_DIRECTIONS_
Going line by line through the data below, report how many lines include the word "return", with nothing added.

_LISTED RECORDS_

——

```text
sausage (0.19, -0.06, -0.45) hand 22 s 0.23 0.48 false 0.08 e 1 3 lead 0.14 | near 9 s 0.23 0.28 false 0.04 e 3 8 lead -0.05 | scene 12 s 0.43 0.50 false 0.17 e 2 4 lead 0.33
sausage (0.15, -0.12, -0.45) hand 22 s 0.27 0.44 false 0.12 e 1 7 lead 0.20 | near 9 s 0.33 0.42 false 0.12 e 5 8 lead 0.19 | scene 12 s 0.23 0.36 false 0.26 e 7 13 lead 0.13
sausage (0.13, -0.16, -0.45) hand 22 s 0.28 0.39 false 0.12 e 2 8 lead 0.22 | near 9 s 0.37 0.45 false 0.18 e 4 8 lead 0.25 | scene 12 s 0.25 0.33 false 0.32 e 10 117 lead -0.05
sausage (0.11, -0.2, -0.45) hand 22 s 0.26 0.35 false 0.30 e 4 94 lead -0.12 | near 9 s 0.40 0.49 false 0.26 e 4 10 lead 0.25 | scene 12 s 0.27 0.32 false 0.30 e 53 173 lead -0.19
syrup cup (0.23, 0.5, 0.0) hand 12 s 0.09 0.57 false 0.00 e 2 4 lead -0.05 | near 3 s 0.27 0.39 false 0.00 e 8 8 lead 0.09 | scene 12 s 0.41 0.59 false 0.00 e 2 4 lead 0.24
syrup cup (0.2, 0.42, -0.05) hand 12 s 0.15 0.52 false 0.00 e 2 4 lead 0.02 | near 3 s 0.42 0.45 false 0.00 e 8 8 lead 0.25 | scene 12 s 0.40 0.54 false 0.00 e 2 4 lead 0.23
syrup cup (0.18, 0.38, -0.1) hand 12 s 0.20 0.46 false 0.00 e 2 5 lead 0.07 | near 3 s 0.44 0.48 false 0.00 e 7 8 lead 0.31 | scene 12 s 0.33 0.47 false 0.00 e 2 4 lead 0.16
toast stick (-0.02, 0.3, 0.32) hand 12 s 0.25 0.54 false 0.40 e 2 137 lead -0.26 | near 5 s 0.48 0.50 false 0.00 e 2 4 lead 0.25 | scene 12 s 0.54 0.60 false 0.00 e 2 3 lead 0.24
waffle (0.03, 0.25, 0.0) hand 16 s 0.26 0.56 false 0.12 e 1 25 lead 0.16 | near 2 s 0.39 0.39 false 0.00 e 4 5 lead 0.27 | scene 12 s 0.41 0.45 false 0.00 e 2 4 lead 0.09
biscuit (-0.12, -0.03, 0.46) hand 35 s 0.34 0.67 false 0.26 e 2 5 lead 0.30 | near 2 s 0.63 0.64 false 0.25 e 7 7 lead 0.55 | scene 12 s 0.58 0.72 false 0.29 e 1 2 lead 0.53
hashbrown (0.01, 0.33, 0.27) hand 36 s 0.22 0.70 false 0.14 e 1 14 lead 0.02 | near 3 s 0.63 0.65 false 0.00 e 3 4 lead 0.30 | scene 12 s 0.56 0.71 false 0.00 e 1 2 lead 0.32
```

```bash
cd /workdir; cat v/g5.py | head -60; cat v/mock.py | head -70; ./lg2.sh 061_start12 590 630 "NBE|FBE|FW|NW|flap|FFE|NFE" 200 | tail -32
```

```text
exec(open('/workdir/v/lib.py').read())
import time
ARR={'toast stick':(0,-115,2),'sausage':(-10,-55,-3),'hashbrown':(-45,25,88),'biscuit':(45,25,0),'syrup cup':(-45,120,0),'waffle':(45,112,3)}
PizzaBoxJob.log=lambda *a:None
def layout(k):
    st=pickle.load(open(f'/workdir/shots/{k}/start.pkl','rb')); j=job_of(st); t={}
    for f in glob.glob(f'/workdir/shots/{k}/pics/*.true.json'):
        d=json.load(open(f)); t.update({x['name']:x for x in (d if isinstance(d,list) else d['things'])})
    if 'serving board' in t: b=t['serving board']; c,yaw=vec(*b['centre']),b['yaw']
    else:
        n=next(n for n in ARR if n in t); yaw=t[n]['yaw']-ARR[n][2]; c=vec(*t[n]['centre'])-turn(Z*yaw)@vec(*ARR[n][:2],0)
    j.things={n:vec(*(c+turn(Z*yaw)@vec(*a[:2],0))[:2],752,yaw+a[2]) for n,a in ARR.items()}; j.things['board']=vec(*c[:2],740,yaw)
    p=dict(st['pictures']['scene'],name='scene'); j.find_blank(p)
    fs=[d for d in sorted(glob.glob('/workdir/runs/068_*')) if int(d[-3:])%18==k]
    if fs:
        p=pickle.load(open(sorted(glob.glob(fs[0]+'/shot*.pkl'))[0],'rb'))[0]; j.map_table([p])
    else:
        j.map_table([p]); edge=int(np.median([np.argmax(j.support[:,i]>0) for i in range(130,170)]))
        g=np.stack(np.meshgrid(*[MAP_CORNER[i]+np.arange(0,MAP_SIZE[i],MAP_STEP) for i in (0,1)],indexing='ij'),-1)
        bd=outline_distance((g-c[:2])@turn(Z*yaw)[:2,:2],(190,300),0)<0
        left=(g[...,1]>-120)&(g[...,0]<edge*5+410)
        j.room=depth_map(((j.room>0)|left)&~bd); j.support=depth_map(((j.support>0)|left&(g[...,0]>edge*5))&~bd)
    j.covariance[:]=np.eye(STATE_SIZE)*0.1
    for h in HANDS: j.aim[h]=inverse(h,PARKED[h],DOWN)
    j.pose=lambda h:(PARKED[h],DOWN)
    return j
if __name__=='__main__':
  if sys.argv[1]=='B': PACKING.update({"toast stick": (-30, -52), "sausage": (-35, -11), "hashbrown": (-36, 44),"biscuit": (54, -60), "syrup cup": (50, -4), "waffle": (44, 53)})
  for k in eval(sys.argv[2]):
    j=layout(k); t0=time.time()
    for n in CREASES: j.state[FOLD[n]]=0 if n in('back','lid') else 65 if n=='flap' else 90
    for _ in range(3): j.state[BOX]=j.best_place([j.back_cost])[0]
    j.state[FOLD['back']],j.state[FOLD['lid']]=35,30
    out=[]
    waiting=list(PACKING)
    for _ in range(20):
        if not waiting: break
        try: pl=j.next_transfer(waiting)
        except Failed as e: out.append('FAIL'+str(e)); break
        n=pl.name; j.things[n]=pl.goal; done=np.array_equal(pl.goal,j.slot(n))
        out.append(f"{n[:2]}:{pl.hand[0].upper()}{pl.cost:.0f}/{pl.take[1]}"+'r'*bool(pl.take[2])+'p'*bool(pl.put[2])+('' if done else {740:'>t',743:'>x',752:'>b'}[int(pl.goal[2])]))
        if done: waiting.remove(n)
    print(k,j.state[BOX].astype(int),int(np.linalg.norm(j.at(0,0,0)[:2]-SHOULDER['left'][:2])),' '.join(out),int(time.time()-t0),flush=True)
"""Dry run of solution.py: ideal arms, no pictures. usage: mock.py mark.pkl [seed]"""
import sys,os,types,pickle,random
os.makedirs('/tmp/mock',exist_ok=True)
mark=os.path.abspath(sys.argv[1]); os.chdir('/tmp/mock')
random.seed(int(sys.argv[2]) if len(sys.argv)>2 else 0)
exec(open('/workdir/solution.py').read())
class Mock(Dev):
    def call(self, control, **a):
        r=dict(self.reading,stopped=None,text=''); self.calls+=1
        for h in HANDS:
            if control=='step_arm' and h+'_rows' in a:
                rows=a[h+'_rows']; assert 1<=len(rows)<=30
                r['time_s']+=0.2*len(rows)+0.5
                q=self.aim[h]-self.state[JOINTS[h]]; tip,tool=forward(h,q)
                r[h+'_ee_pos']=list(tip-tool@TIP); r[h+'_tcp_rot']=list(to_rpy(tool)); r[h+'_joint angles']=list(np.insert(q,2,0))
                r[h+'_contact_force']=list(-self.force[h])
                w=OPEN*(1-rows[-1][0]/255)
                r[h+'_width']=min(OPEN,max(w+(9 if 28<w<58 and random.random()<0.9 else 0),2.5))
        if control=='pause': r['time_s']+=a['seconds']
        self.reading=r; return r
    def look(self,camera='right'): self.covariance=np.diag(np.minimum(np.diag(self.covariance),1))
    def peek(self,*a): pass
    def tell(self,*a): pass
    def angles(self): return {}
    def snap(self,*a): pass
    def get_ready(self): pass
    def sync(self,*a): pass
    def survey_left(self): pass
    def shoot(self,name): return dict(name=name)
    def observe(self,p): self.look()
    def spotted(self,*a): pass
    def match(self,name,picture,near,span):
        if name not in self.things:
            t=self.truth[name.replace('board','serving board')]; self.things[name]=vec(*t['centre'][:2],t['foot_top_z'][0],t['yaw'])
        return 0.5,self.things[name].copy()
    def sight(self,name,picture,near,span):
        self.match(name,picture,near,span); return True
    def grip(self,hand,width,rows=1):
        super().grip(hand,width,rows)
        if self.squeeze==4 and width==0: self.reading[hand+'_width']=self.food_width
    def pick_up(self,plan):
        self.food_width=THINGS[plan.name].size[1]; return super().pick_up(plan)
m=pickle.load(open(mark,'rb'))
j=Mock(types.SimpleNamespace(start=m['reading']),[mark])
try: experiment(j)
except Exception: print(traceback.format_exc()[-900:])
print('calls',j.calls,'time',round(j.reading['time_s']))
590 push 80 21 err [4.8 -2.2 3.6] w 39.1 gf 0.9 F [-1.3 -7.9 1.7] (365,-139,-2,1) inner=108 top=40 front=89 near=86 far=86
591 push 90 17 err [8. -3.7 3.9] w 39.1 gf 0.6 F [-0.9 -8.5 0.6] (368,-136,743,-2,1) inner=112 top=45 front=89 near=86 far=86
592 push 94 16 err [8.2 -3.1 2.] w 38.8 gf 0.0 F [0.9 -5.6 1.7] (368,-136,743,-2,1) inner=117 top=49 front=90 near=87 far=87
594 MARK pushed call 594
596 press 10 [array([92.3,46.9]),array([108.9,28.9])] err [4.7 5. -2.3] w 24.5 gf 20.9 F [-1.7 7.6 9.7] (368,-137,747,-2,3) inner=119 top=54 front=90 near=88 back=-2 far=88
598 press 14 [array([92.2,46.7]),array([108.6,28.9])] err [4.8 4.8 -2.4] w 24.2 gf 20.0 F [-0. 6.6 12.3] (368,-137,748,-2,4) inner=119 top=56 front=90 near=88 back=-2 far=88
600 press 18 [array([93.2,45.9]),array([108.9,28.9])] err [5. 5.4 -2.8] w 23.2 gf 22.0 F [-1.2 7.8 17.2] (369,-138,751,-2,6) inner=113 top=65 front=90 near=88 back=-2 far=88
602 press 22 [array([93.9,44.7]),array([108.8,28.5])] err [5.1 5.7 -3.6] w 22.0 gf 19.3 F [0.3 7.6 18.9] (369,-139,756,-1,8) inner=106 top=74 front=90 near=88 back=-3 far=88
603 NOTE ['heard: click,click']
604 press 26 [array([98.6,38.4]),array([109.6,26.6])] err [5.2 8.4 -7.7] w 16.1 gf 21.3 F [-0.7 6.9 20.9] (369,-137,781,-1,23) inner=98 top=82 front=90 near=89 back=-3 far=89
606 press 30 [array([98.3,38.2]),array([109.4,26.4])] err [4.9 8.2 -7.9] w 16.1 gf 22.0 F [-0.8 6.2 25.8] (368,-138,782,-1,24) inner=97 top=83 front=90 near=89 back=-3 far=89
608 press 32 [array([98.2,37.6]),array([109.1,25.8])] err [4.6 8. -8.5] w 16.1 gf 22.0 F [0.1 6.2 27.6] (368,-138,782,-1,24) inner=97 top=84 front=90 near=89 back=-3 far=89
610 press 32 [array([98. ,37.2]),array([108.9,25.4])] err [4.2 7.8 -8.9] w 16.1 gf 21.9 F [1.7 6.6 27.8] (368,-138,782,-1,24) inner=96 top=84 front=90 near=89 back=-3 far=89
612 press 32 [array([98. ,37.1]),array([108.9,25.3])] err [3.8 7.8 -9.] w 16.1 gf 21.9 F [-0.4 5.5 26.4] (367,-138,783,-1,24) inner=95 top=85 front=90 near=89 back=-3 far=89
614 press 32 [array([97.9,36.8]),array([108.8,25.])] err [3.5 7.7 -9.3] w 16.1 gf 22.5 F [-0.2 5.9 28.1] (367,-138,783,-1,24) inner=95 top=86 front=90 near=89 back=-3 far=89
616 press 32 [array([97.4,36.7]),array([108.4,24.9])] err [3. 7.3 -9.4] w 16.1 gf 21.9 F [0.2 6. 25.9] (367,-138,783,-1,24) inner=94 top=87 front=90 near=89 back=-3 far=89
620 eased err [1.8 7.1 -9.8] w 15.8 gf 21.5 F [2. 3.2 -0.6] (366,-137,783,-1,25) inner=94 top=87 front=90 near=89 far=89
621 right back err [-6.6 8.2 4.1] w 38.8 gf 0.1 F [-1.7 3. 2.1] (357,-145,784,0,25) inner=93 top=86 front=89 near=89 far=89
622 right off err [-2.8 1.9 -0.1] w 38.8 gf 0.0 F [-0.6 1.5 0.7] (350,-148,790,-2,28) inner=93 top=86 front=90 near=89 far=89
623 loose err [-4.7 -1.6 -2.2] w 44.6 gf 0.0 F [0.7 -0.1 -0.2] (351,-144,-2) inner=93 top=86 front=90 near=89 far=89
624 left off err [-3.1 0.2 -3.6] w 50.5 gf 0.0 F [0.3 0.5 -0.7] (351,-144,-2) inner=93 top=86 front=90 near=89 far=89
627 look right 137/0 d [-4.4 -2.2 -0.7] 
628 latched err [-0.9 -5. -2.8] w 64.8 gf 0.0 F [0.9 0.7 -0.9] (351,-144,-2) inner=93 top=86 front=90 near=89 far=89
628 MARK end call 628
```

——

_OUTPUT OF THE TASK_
7